Sarah Lennox was raised in Ireland by her sister Emily, in accordance with the provisions of her father's will, her parents having died when she was six years old. She caught the eye of the young Prince of Wales, later George III, who, after ascending the throne, hinted that he was considering her as a wife but never proposed. In 1762, she married Charles Bunbury. They had no issue. Lady Sarah embarked on an adulterous affair with Lord William Gordon and bore him a daughter, called Louisa Bunbury, in 1768. Bunbury divorced her in 1776. In 1781, Lady Sarah contracted a much- happier second marriage with Hon. George Napier, by whom she had eight children.

==Cecilia (1750–1769)==
Cecily Margaret Lennox, sometimes called Cecilia, was born in 1750. Her parents died in 1750 and 1751 when she was only a year old, and Cecilia, along with her sisters Louisa and Sarah, was raised by her sister Emily in Ireland. As a young woman, she fell ill with a wasting disease—possibly tuberculosis—and her older siblings sent her first to Lyons Gate and then to France in a vain effort to recover her strength. She died in Paris on 13 November 1769.

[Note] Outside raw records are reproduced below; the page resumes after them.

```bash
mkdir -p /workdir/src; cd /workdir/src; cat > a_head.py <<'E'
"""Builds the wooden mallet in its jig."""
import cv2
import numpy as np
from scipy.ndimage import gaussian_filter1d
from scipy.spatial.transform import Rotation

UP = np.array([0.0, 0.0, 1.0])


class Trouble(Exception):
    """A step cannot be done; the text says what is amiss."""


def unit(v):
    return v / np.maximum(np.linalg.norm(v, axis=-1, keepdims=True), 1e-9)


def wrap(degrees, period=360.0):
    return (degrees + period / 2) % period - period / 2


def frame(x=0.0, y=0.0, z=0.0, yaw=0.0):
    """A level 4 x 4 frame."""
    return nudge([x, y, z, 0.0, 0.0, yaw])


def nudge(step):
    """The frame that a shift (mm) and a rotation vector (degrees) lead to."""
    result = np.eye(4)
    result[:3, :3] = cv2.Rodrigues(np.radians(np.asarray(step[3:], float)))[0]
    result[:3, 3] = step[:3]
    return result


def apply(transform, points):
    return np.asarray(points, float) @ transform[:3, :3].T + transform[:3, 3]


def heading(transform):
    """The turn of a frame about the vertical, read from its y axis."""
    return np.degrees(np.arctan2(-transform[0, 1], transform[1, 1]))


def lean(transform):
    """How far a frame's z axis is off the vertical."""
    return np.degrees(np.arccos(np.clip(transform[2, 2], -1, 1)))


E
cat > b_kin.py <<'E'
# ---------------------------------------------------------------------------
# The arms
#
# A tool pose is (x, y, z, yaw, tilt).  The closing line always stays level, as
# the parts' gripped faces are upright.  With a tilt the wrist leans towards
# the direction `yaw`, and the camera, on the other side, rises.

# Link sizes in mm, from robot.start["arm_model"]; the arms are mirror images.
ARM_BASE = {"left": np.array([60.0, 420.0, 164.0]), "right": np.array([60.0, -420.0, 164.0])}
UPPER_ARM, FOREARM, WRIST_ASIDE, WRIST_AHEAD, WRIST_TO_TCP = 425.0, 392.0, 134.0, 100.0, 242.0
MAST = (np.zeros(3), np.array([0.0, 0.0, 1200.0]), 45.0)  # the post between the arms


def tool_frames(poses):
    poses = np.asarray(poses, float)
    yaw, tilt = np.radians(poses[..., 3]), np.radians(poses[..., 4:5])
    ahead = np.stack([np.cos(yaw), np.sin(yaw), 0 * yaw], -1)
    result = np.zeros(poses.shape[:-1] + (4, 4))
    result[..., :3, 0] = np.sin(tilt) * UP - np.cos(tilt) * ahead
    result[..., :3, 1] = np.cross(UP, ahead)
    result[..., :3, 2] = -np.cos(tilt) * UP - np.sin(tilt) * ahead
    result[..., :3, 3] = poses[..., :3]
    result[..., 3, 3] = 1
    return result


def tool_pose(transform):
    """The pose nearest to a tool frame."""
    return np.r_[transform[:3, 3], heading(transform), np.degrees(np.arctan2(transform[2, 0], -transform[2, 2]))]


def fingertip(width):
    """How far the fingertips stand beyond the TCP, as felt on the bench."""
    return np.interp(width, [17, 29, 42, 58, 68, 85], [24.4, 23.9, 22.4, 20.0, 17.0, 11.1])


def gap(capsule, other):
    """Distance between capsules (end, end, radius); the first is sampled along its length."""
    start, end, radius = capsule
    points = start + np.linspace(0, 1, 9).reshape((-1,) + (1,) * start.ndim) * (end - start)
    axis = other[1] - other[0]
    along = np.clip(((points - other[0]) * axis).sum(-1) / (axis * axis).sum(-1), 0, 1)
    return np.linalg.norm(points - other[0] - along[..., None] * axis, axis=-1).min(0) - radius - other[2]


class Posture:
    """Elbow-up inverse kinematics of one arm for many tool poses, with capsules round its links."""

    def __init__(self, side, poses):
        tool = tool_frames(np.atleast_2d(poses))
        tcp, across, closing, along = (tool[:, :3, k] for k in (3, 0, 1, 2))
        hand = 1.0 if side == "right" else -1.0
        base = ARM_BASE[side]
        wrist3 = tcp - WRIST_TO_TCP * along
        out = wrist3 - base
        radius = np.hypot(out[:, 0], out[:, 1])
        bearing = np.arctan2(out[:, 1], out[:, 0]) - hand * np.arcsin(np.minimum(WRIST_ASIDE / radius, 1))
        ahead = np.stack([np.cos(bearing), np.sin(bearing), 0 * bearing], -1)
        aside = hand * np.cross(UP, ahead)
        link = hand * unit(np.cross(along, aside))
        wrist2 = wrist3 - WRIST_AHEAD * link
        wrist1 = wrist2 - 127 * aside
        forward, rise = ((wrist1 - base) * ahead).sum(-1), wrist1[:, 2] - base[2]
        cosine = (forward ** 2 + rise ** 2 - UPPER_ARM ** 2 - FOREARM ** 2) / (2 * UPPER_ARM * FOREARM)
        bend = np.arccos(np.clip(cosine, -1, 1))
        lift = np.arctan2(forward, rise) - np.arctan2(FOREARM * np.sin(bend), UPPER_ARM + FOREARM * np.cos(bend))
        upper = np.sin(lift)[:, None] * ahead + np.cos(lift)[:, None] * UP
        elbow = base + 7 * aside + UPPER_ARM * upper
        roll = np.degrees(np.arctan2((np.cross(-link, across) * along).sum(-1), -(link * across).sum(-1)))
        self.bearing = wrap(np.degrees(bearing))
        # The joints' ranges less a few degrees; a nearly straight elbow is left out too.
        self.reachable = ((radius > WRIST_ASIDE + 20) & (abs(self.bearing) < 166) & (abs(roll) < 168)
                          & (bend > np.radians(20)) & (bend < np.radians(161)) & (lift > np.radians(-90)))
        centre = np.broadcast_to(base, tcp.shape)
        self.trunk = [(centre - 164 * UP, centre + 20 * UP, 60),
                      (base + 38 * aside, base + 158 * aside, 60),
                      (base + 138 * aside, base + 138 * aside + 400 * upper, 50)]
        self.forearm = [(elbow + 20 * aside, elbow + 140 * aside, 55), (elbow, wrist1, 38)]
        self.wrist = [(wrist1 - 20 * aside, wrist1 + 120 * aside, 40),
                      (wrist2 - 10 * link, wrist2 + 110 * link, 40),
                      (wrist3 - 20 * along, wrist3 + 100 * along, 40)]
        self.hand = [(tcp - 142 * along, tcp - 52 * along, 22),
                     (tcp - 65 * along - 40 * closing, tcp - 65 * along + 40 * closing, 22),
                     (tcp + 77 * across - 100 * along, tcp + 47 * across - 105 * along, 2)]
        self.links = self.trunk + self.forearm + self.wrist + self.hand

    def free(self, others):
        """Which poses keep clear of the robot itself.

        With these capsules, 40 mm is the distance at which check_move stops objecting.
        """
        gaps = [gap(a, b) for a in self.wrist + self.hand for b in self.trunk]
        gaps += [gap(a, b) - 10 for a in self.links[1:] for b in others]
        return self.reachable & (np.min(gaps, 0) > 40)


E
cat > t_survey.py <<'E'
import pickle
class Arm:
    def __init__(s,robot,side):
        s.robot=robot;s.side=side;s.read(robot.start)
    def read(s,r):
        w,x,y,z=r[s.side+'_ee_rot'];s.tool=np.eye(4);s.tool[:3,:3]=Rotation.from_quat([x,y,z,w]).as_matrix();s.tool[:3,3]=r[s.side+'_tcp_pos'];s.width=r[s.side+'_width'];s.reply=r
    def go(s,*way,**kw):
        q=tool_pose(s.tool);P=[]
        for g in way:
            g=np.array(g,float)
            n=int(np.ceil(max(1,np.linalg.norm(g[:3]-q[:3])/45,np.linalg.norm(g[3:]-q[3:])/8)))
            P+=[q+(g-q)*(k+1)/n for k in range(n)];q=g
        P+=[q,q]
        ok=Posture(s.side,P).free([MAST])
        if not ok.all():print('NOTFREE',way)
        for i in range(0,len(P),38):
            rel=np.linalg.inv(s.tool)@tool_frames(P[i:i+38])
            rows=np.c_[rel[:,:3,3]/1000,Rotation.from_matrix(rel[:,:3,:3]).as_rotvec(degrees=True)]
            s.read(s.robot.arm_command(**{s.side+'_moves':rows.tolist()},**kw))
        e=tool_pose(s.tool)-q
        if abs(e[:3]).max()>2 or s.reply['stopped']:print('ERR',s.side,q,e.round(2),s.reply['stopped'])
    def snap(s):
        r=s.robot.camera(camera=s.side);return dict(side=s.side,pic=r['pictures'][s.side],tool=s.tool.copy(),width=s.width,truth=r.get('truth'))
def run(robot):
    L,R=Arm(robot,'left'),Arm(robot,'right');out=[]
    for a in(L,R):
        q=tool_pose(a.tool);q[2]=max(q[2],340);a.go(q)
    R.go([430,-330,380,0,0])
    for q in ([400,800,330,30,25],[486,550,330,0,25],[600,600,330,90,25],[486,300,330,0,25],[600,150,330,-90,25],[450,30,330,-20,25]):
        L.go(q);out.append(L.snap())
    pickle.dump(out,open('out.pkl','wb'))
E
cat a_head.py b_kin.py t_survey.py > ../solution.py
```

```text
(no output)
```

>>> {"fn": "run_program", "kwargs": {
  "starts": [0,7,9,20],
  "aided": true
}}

==Other sisters and brothers==
While four Lennox sisters lived to mature adulthood and a fifth lived until she was 19, three others died in childhood: Louisa Margaret (1725–1728), Anne (1726–1727), and Margaret (1739–1741). The Lennox sisters had two brothers who lived to adulthood, Charles Lennox, 3rd Duke of Richmond (1735–1806), and Lord George Lennox (1737–1805), as well as two others who died in infancy.

==Dramatisation==
- In 1999, the BBC adapted Stella Tillyard's book as a six-part miniseries called Aristocrats. The top cast production received 5 nominations.